Metadata Updated: July 20, 2024

Boreal Partners in Flight developed the Alaska Landbird Monitoring Survey (ALMS) primarily to monitor breeding populations of landbirds in the vast off-road areas of Alaska in conjunction with data collected from the roadside North American Breeding Bird Survey (BBS). ALMS is a collaborative program in which agencies and other entities conduct standardized surveys of breeding birds and their habitats on the lands they manage and then provide the data to the U.S. Geological Survey Alaska Science Center for analysis and archiving. The ALMS monitoring program comprises a set of survey blocks that have been selected in a stratified-random design primarily across state and Federal natural resource lands in Alaska with the principal goal of assessing regional and statewide population trends of birds during the breeding season (Handel and Sauer 2017).

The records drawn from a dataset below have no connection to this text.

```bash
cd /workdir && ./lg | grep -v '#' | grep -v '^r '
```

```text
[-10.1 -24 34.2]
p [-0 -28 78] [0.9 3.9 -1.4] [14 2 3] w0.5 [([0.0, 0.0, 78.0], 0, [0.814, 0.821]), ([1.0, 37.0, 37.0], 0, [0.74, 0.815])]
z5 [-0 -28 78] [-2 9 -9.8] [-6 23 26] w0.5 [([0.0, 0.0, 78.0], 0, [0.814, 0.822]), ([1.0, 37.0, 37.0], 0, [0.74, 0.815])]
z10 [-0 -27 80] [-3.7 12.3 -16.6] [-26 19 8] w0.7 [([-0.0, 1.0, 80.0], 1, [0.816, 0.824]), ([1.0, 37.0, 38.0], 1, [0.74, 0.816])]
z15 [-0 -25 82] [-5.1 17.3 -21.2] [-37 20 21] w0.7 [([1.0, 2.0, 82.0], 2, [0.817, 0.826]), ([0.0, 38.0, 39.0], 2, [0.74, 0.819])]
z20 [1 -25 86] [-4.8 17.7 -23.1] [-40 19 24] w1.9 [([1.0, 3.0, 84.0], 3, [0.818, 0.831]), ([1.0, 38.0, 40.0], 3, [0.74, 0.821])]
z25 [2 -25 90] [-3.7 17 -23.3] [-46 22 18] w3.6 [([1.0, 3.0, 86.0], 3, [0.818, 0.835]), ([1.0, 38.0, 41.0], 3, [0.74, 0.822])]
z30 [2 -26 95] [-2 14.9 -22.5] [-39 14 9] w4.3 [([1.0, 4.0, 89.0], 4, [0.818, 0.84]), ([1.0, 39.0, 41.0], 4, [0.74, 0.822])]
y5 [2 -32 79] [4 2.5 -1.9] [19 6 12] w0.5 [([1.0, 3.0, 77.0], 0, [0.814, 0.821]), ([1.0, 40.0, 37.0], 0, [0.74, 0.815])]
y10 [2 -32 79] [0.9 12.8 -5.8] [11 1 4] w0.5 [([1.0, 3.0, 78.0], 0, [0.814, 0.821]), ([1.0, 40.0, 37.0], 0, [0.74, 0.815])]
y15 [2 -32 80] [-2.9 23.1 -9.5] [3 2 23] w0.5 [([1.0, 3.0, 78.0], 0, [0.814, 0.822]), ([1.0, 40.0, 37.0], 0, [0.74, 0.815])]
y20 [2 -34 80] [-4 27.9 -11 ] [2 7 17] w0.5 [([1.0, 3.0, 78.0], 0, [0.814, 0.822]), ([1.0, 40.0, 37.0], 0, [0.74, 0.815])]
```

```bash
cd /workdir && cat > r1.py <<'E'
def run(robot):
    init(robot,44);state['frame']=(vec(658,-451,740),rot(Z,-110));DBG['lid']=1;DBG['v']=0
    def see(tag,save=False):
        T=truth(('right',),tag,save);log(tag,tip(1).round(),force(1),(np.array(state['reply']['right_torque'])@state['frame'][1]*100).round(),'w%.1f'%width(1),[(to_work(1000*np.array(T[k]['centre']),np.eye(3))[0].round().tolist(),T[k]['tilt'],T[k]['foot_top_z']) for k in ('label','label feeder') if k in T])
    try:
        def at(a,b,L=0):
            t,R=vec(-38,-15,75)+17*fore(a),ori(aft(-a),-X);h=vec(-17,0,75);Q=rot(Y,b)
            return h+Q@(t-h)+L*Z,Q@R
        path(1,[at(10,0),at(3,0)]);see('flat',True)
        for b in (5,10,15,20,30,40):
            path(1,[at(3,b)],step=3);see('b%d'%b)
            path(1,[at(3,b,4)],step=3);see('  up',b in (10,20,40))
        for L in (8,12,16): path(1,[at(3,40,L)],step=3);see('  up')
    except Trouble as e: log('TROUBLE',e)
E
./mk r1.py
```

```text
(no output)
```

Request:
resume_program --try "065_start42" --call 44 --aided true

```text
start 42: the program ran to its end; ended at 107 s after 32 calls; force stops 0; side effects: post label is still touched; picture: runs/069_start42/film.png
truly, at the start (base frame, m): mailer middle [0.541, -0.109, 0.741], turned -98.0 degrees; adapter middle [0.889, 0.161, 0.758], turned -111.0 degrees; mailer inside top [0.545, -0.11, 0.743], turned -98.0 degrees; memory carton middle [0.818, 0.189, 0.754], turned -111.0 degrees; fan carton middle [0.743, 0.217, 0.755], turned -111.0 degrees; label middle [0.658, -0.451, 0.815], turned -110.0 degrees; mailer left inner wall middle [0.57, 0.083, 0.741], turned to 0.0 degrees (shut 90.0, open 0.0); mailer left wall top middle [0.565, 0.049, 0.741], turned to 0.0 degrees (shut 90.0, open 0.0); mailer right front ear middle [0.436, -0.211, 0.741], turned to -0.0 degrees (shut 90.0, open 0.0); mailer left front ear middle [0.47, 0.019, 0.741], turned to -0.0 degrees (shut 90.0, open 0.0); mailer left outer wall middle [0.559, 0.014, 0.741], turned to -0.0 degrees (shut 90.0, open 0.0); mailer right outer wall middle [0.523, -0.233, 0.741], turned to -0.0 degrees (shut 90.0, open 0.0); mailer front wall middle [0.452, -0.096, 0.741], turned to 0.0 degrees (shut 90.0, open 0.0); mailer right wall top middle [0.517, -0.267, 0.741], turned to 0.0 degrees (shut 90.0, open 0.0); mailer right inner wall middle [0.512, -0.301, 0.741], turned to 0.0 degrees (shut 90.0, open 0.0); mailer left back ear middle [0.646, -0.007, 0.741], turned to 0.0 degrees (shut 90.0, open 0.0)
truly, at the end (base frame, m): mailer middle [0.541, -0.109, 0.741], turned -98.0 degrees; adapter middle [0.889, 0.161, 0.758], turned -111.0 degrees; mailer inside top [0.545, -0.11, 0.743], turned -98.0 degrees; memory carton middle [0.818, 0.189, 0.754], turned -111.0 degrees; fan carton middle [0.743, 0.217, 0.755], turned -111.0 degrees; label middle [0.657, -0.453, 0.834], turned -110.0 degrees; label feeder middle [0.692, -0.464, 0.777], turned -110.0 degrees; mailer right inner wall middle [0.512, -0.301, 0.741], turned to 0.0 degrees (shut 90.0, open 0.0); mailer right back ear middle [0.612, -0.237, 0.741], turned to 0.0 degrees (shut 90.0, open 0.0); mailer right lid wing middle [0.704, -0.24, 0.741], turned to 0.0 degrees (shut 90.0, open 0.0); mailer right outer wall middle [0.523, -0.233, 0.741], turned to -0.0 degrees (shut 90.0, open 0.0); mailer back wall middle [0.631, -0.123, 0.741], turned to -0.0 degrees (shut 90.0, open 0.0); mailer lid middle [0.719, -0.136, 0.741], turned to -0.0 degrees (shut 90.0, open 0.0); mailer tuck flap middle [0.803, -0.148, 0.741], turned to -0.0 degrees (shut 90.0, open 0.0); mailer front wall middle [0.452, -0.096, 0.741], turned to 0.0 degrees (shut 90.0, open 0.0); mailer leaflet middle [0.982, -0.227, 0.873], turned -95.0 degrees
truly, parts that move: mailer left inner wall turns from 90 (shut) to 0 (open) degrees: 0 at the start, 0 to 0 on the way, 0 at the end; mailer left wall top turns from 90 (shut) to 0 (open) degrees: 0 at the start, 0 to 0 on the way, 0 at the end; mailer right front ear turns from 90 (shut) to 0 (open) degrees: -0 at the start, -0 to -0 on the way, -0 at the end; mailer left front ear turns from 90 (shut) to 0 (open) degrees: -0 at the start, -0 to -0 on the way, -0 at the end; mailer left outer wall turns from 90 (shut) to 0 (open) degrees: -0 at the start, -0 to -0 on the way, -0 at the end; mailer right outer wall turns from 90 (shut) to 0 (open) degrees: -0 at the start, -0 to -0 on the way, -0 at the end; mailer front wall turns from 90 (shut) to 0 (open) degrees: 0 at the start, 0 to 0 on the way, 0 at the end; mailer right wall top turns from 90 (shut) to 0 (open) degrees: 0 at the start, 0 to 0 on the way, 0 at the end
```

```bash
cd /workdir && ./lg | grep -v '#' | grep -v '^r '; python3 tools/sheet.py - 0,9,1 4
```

Each block has a mini-grid of 15−25 points that are typically surveyed biennially, with half of the blocks surveyed in alternating years. This sampling frame has been augmented with a set of 34 transects or mini-grids, each comprising 12‒28 points, that had previously been established for monitoring on some of these public resource lands and that were suitable for including in the sampling frame for trend estimates. This dataset has been further augmented with data from other non-random locations within Alaska that were collected following the same survey protocol but used for other purposes, such as inventories and specialized studies. At each point within all sampling units, a 10-min point count is conducted by a highly skilled observer, who identifies and records all birds detected. The distance from the observer to the bird and the time at which each bird is observed are recorded in prescribed distance and time intervals for each observation so that densities can be estimated by correcting for detection probability. Observers collect corresponding habitat data during the first visit and at subsequent 10-year intervals or whenever a disturbance (e.g., fire, wind) has caused a significant change. Habitat data will be available in a separate USGS data release.

Access & Use Information

Public: This dataset is intended for public access and use. License: No license information was provided. If this work was prepared by an officer or employee of the United States government as part of that person's official duties it is considered a U.S. Government Work.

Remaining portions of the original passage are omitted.